In his frustration, Johnson sent out a tweet not long after the losing game:
I praise you 24/7!!!!!!”and this how you do me!!!!! you expect me to learn from this??? how???!!! ill never forget this!! ever!!! thx tho … “
Johnson sent that message to God.
God has an iPhone?
God tweets?
The dangerous thing about Twitter is that it’s too often used a recording tool for stream-of-conscious thinking. If God had intended for us to vocalize our every conscious thought, wouldn’t he have given us bubbles over our heads the comic strip folks do? That way we could just go around reading each other’s bubble. We wouldn’t need an iPhone.
Bloggers and columnists and talking heads across the country are on a full-blown rant, chastising Johnson for blaming God for his dropping the winning touchdown. One commentator noted that God has “unfollowed” Johnson. CNN ran a spoof about Johnson by highlighting that appalling moment when Kathy Griffin raised her Emmy heavenward and yelled, “Suck it Jesus, this is award is my god now.”
That takes some kind of arrogance to blame God when we fail, or in Kathy’s case wins. But win or lose, wrongheaded thinking is behind it all. It’s the result of exalting ourselves above God. We treat God as if he’s the Genie in the Bottle we found. He owes us.
Griffin’s remarks are so offensive a God-fearing person ought to think twice before standing within a football field of that woman. That girl is going to get her comeuppance one day. People laugh at Griffin because they assume it takes one ballsy woman to call God out like that. Frankly, such arrogance isn’t courageous at all. It’s just gussied-up idolatry.
While Johnson wasn’t as crass toward God as Griffin was, the deception that compelled him to blame God is the flip-side of the same coin. It’s an arrogance ingrained in Americans, nurtured by a corrupt theology, and taught by Sunday school teachers, camp leaders, Bible school professors, misguided preachers, and self-serving politicians.
That theology says that as long as we work hard, live rightly, and remember to thank God for the wins, we will keep winning. So sure are we that this theology works, we’ve built a nation upon it. And many have built a mega-fortune on dispensing a message that says God’s sole intent is to reward us.
You ought to wake up every morning expecting the favor of God on your life, they tell us. Work hard and you’ll reap the fruits of your labor. God wants to bless you. We have to open our hearts (and usually pocketbooks) to receive all the abundance God has for us. The blessings of the Lord brings wealth. Lazy hands make a man poor but diligent hands bring about wealth. It is noble to seek after wealth. Only a foolish man remains poor.

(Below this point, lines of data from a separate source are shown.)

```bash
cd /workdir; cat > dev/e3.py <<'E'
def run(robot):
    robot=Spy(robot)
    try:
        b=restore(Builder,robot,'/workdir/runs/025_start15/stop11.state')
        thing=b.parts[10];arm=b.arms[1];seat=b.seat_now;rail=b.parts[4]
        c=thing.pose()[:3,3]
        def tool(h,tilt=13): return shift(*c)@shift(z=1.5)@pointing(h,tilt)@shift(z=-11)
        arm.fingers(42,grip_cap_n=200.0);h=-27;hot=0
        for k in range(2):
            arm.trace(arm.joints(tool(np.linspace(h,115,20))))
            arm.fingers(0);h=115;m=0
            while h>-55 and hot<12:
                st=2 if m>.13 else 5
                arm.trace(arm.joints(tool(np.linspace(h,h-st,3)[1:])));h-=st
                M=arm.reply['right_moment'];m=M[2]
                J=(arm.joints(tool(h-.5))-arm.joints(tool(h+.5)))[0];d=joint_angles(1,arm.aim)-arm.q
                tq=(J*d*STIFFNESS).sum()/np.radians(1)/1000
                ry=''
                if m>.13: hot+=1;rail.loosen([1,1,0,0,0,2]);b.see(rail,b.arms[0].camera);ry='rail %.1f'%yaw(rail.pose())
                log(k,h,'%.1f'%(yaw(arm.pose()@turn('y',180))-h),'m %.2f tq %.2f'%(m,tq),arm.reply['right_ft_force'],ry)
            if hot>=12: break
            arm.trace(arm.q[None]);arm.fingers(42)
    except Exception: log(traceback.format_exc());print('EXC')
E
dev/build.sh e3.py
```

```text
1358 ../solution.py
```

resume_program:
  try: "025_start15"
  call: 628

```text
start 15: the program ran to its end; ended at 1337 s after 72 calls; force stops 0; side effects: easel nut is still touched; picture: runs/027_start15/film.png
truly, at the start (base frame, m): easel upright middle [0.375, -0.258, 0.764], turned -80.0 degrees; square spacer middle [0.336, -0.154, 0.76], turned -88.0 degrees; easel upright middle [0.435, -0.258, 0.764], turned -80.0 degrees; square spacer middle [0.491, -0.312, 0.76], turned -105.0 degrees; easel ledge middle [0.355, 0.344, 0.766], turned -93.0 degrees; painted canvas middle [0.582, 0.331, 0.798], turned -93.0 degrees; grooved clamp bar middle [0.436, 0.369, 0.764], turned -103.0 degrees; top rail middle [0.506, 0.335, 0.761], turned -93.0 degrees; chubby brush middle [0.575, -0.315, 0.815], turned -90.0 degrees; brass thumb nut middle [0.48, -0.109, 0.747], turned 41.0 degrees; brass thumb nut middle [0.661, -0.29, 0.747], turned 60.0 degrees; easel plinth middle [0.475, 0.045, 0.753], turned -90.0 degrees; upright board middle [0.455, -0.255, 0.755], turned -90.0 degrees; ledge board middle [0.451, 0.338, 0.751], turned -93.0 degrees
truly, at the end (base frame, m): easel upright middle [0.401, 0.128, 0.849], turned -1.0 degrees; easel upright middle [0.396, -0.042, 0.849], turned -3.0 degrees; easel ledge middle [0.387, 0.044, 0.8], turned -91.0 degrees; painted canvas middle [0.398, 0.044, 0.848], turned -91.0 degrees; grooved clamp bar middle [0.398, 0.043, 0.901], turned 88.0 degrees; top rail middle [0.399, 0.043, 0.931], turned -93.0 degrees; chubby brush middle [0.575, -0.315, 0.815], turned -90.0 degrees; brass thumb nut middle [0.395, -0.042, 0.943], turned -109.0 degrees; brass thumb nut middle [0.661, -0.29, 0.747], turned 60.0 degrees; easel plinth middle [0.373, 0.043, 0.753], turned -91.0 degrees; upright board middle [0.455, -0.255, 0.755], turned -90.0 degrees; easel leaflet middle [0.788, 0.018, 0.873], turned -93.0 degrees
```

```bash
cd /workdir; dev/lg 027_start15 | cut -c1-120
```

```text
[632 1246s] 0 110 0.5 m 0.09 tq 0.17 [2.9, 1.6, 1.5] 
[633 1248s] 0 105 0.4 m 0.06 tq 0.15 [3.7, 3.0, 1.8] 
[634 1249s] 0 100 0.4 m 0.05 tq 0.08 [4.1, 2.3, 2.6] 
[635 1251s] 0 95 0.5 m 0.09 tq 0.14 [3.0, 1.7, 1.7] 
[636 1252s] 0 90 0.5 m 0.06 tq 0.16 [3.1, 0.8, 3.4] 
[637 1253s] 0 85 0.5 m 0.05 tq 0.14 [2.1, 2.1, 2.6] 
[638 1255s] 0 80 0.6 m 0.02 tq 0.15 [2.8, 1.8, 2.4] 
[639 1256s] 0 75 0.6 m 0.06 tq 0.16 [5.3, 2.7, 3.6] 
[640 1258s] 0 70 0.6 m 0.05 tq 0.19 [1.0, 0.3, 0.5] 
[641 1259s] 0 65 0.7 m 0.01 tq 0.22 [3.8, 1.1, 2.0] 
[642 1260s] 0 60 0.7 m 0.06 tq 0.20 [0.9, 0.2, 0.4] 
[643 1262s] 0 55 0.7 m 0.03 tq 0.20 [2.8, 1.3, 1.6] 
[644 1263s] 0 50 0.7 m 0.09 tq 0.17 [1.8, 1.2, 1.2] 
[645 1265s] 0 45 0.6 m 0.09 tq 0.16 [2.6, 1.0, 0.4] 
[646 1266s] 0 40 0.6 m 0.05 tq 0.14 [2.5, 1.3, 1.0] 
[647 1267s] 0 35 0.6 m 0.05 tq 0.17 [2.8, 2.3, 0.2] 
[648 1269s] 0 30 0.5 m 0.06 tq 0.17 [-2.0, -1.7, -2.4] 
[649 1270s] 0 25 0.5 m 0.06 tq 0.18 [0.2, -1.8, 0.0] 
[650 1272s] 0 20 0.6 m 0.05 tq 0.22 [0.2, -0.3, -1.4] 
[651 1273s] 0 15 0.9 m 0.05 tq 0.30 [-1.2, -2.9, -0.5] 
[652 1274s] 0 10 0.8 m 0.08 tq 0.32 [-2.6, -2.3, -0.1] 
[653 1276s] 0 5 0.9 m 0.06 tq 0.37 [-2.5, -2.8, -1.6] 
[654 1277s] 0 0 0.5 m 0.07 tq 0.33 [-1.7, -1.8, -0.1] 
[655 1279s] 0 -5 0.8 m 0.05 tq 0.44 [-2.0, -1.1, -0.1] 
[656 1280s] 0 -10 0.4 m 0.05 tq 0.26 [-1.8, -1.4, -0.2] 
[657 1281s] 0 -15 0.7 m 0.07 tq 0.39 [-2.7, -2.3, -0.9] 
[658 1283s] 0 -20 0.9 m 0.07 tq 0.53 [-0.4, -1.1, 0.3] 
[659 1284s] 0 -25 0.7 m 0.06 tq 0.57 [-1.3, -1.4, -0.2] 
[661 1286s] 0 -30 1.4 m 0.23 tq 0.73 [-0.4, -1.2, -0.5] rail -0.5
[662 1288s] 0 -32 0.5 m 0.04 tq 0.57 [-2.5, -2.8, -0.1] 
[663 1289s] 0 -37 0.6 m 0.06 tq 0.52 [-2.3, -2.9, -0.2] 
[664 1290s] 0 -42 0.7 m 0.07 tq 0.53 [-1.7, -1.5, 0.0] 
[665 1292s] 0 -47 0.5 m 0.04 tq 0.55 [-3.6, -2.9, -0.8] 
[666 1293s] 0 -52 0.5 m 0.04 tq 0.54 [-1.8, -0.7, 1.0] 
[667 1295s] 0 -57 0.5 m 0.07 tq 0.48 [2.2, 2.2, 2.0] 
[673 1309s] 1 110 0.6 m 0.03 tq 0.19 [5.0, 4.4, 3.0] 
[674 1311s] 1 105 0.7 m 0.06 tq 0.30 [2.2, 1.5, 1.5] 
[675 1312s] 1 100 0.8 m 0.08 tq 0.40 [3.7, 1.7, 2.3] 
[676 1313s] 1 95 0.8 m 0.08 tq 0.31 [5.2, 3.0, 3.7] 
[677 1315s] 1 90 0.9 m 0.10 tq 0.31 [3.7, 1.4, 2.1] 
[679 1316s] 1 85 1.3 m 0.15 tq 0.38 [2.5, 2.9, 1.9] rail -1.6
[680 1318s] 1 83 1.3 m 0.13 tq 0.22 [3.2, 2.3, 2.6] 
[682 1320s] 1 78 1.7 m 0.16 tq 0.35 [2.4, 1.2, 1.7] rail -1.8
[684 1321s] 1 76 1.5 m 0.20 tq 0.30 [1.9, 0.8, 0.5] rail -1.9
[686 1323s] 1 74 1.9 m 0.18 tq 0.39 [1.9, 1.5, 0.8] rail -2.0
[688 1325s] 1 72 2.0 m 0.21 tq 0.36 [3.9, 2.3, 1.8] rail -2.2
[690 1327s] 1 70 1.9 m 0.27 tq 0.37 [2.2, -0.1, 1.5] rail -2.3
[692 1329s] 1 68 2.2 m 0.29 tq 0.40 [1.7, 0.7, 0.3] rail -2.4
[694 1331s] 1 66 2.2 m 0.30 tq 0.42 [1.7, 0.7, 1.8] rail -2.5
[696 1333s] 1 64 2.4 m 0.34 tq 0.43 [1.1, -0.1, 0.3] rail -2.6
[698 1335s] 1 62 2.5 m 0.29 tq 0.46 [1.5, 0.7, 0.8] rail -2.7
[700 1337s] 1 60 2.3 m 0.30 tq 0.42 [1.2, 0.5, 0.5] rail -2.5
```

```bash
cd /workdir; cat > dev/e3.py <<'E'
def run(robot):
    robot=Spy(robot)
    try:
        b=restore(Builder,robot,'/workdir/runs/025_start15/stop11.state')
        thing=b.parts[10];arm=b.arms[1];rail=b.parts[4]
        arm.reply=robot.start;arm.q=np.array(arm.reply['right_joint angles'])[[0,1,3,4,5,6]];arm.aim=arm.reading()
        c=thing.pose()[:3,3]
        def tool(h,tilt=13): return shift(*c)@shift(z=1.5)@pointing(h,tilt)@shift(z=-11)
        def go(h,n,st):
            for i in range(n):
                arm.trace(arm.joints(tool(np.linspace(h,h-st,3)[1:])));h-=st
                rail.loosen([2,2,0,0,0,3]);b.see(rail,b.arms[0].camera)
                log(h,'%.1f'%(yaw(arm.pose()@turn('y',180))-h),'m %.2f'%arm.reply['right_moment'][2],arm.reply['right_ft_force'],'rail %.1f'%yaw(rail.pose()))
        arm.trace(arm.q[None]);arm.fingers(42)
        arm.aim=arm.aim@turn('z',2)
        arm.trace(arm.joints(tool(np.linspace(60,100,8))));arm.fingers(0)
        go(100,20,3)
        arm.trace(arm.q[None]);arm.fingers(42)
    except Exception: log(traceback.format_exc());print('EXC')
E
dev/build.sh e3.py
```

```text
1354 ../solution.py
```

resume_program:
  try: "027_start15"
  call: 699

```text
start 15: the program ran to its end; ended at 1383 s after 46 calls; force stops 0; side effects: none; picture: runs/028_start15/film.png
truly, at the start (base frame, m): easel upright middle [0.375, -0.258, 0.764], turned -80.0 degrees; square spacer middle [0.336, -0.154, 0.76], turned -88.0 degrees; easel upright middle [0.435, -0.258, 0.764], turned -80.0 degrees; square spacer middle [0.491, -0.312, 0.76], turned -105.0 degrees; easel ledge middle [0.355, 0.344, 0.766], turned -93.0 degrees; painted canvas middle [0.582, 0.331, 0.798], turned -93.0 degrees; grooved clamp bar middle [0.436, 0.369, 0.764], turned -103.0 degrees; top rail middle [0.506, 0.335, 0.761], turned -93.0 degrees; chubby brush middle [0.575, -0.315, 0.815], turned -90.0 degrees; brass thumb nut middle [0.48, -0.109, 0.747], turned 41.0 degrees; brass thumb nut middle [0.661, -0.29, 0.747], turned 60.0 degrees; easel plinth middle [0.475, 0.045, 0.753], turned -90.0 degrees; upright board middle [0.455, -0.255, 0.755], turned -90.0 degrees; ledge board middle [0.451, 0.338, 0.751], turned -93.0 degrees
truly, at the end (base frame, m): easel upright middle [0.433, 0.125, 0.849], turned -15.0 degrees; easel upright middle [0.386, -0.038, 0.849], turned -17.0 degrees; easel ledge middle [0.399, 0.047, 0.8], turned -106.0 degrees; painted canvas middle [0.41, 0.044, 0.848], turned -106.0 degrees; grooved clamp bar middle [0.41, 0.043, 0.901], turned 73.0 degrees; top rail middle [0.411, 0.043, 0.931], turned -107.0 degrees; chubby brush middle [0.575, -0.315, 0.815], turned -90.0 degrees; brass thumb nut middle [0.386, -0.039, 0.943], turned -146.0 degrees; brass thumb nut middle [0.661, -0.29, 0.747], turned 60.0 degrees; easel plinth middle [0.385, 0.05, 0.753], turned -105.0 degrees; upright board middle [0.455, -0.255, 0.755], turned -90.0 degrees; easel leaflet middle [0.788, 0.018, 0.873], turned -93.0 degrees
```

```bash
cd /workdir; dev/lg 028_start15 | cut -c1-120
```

It’s a wonderful theology for the haves who are encouraged to believe that everything they have is the result of their own hard work and effort. It makes it easier for such people to look down on those without and to say, “Well, they don’t work as hard as me. I deserve all the good and goods that I get.”
When we catch the ball and win the game and are lauded like kings, it’s easy enough to raise the trophy high and tell the world, “God has blessed me. Thank you God. I owe it all to you.”
But for the have-nots, such a theology is a coal heap of condemnation. When we fumble the ball and fanatics the world over mock our failure, this kind of theology leaves us feeling both guilty and angry. That’s why Johnson said, “I will never get over this. Ever.”
He can’t forgive himself because Johnson’s theology, shared by so many of us, teaches him that failure is a result of two things—some sin on his behalf, and/or the withdrawal of God’s favor on his life.
This theology of the Genie in the Bottle God works great as long as everything is going our way, but in that moment when we lose our home, our job, our spouse, our kid, or the winning touchdown, we often find that the God we once worshipped is nothing more than an image crafted from smoke.
Is it any wonder that we rail against such a God?
Karen Spears Zacharias is author of Will Jesus Buy Me a Double-Wide? (Zondervan, 2010), and blogs at Patheos, from which this post was adapted. She can be reached at karenzach.com or via Twitter @karenzach.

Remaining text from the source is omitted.